EDITORS' REPORT SEPTEMBER 2010
The Journal's new coeditor, Jean-Laurent Rosenthal and I are the first set of coeditors who have only experienced administration of the Journal using the Manuscript Central website. I came aboard two years ago just after Phil Hoffman, Jeremy Atack, and their assistants Sue Isaac and Sabrina Boschetti had finished the daunting task of making the transition to web-based administration of manuscripts. Friends ask me whether the editorship has been especially burdensome. Having the website structure for the Journal has made the administrative burdens easier than anticipated.
Jean-Laurent and I would like to salute not only the team of people who made the transition but also all of the preceding editors who slogged through the pre-Manuscript Central phase. As many of us have experienced, the technological changes in writing and publishing over the last three decades have greatly increased the ability of people to produce publication-ready manuscripts. When I started graduate school, the IBM correcting electric typewriter was the gold standard for typing manuscripts. Publications were typeset. By the time I submitted my first paper to the Journal, most of the analysis had been done with punch cards on mainframe computers. I finished the rewrite of the paper using a new IBM clone computer with Multi-Mate software on 5 ¼ inch floppy disks. All of the correspondence was done by regular mail with the natural delays involved, and publications were still being typeset.
By the mid-1990s I can remember Joel Mokyr as editor fuming to me about the process of shifting to using computer software to typeset the articles. You can imagine the various gesticulations, epithets, and changes in vocal pitch involved in Joel's animated description. Email improved communication so much that the editorial assistant could live in a separate city from the editor. When the editorship transferred from Gary Libecap at Arizona to Gavin Wright at Stanford, Sue Isaac at Arizona stayed on as Gavin's assistant and maintained that role for the Americas office until I replaced Jeremy Atack in July 2008.
Thank you to all of those previous editors who crawled uphill through the snow, through desert windstorms or blowing typhoons to pull all of those submissions out of the post. They risked paper cuts as they stuffed envelopes and mailed manuscripts to referees. Editors and referees developed back strain as they hauled the papers around in their briefcases. The editors then had to edit by hand and the authors had to read their doctor-like scribble while making corrections. Finally, the papers and graphs went off to the typesetters who risked eyestrain and injury to set the type and print the Journal.

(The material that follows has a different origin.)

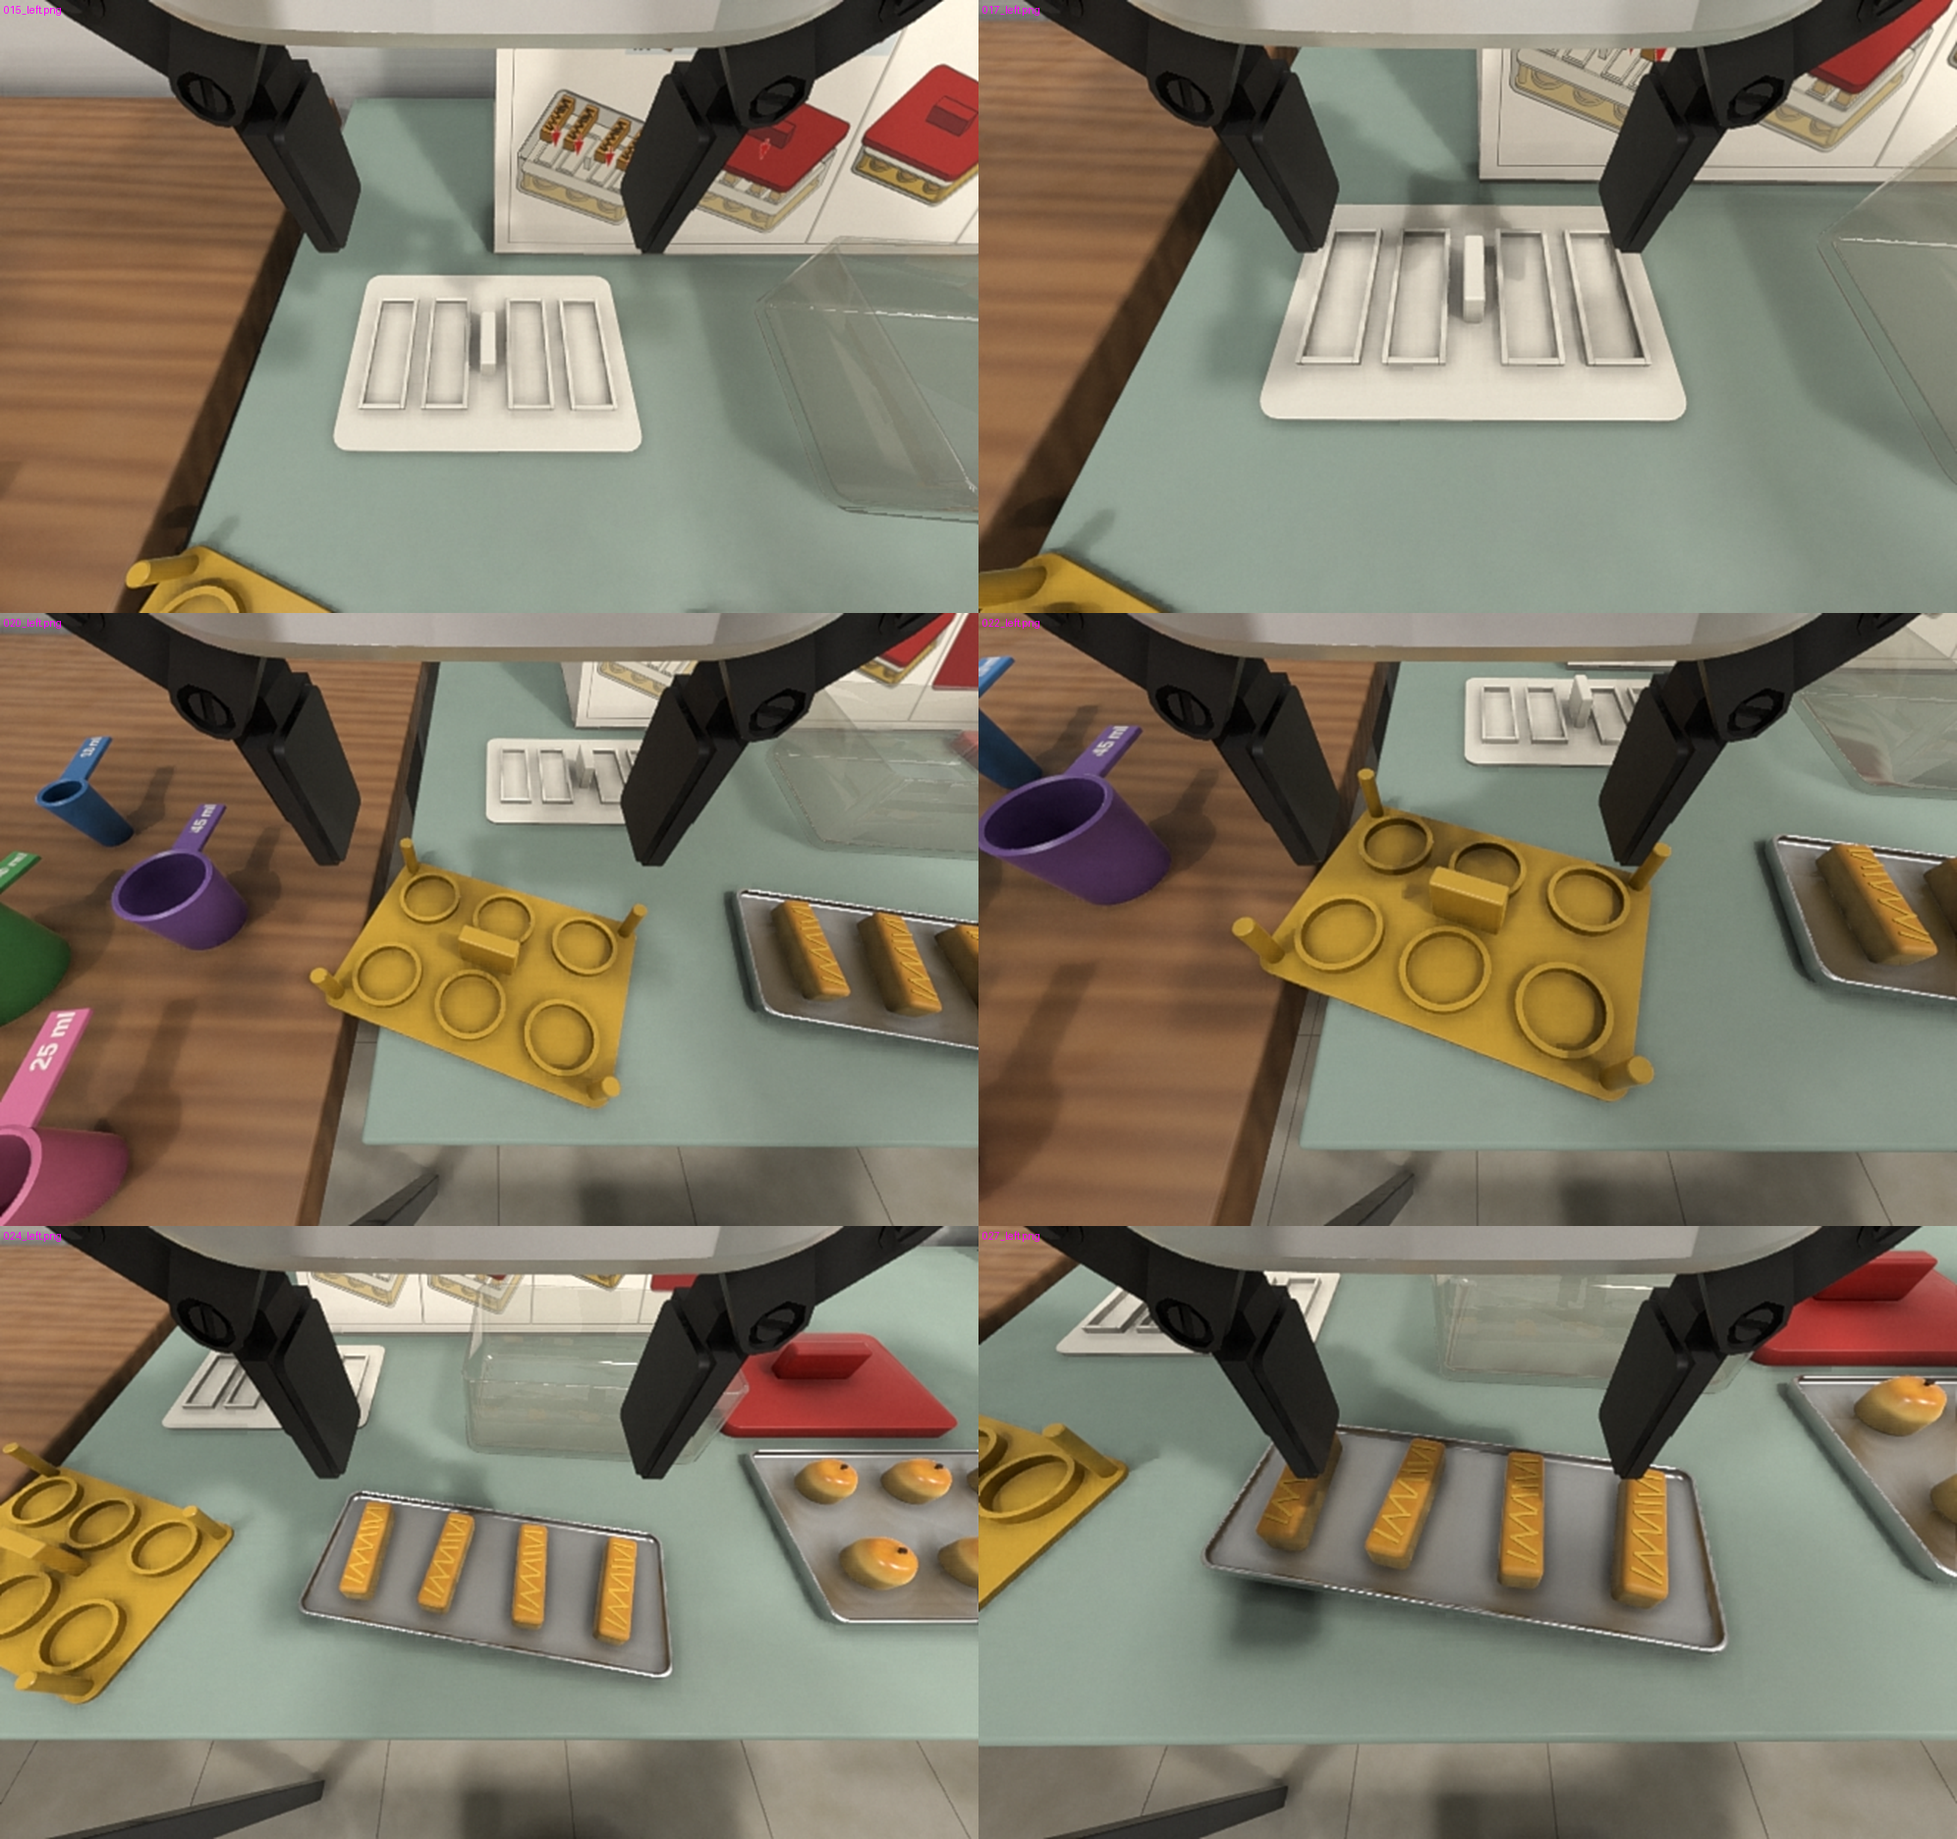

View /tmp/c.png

The benefits from web-based editorship are clear, but some challenges arise. The website sometimes changes referee's passwords at random and occasional .pdf files get corrupted. Email correspondence is increasingly caught in junk mail filters and some emails wander off into the Ethernet. An occasional referee takes the view that journal websites are the bane of scholarship.
The technological changes have increased our ability to handle submissions more quickly and with fewer errors. Our main focus, however, is on publishing top scholarship. The new technologies have essentially raised the stakes in terms of sophistication of statistics and econometrics, as computers and software can now perform estimations in a few seconds that took weeks 20 years ago and were impossible 40 years ago. Similarly, theoretical models have become more complex. Yet, the key to good scholarship goes well beyond technical wizardry. The technique is no better than the fundamental insights that drive the use of the techniques, the understanding of the historical background and institutions, collection of data of high quality, and the author's ability to offer a clear narrative that offers new understanding of an important issue. The Journal has had a great deal of success in publishing the type of high quality work I describe.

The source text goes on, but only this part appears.